It’s not great for any category not already encoded and typically strategically sourced, and it’s atrocious as new product and service needs arise within the organization, as new hires need new assets for onboarding, as customer requirements change and the organization needs to adapt rapidly and source new products or services to meet new, or one-off, needs. There’s no intake, and no collaboration with the organizational stakeholders Procurement is there to serve.

And that’s a huge problem. That’s why you’re seeing a few companies talking about “intake”, “orchestration”, or “PPM” (which stands for either Procurement Performance Management or Procurement Process Management, depending on who is talking about it) because, without this capability, a Procurement platform will never be complete or support the organization.

Following the introductory post on the procurement management platform, we lamented and celebrated that Per Angusta was going away and being integrated into SpendHQ as the foundations of a new PPM. It’s a great start, but today the focus of SpendHQ is on managing the existing workflows and creating visibility into existing projects — and savings tracking is limited to integrated projects. However, when it comes to intake support and project tracking for arbitrary organizational needs, that’s not there yet.

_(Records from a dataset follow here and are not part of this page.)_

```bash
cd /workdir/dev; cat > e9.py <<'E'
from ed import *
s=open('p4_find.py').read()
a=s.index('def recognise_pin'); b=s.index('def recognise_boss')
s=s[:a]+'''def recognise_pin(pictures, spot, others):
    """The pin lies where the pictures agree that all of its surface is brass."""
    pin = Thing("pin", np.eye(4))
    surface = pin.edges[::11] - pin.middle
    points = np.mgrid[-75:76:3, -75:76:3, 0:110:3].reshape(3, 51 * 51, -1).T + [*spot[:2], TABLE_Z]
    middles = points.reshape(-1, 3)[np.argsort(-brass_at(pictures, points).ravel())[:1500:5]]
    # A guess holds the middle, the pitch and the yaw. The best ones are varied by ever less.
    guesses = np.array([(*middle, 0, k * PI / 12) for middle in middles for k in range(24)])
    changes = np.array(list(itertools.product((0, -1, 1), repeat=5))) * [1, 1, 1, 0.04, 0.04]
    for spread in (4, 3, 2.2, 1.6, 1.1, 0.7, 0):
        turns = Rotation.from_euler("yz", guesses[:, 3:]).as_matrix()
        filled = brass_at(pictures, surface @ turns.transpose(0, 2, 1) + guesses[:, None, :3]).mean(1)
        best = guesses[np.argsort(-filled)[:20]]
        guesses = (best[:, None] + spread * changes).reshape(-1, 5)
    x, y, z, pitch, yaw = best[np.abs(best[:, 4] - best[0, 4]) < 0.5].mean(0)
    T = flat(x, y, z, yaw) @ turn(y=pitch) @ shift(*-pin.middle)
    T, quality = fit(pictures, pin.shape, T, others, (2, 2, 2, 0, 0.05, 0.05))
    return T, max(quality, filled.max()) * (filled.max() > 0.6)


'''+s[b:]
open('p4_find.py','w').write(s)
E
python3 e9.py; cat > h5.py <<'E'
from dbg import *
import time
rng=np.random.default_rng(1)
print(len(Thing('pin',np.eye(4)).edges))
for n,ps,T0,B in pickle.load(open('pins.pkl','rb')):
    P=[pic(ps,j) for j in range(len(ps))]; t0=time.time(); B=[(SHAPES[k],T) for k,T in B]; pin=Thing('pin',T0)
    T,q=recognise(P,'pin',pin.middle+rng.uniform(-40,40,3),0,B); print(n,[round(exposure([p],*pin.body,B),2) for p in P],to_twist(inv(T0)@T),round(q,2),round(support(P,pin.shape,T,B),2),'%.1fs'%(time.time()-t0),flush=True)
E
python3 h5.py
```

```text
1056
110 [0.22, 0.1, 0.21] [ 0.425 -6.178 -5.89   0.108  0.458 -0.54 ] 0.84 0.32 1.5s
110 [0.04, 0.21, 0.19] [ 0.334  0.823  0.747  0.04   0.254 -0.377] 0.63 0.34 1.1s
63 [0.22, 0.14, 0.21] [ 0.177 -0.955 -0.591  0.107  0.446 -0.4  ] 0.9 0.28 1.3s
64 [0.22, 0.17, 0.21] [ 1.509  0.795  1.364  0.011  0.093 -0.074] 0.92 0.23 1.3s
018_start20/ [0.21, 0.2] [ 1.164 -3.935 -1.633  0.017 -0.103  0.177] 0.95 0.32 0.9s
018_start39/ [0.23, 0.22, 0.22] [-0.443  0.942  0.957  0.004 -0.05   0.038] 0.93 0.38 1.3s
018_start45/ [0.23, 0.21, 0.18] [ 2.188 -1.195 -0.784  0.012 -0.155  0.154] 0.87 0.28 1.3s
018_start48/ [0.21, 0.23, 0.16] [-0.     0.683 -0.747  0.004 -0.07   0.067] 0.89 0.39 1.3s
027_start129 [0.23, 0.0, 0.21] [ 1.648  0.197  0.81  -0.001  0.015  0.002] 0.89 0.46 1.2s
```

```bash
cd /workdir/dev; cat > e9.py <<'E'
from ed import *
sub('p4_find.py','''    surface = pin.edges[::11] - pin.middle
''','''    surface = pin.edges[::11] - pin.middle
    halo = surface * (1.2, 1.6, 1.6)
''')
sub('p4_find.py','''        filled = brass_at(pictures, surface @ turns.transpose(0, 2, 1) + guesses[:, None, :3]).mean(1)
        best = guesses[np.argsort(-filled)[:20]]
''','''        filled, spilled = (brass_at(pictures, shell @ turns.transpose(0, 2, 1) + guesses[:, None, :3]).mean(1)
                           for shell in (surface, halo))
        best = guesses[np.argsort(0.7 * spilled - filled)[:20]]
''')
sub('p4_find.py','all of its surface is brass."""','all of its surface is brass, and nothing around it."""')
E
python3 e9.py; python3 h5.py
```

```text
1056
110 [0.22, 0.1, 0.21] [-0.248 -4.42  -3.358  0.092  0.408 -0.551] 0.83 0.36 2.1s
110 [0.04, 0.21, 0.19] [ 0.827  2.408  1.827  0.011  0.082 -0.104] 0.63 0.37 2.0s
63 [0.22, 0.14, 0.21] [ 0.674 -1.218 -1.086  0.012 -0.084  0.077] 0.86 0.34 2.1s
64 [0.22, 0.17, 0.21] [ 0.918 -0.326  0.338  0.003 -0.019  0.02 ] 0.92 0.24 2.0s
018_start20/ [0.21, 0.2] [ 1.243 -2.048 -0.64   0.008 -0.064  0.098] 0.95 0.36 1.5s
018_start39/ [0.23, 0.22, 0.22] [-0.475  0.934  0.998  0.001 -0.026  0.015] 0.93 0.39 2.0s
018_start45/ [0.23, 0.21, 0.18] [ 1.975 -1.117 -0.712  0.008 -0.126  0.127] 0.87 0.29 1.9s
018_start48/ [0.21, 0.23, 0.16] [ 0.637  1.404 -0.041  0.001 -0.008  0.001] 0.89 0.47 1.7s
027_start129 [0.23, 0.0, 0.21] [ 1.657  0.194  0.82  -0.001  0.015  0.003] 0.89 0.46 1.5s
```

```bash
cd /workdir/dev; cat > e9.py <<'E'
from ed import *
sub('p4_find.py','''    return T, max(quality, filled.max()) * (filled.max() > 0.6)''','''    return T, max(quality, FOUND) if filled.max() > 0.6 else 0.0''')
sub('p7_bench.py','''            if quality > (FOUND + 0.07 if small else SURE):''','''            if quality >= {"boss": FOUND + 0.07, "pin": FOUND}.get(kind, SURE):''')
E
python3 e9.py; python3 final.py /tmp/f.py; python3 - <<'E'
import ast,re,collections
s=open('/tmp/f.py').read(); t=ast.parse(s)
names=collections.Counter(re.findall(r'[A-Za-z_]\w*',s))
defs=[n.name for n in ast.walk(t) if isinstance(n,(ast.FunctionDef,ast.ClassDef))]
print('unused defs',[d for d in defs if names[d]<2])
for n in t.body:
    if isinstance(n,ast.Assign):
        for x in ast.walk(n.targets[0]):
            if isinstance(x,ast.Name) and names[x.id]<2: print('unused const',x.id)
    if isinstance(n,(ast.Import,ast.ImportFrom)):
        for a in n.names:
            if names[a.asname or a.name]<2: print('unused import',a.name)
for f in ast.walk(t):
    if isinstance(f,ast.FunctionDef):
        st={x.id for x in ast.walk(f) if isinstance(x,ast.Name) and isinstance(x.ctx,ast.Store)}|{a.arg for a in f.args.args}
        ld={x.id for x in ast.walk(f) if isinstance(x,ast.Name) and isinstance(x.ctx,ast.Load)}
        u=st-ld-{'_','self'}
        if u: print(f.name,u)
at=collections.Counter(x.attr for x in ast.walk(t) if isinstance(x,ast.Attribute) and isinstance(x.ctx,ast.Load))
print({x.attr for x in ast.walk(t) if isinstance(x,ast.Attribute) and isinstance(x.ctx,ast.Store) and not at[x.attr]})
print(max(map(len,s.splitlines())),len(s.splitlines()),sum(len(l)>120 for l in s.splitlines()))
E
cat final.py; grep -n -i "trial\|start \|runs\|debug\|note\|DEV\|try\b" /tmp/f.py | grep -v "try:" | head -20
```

However, there are other players which are strong here, and one of those players is Focal Point, which was built from the ground up as an intake-to-orchestrate solution that is capable of

  • capturing all organizational requests for Procurement and Procurement-related activities,
  • assigning those requests to customizable workflows using either built in automation rules or manual (re-)assignment,
  • allowing an end-user to see exactly where any request is in the process at any time,
  • allowing for in-platform communication between the stakeholder and Procurement,
  • integrating with any external tool through jump-out/jump-in to support the process, and
  • supporting whatever approval chains are required, among other intake and orchestration functions.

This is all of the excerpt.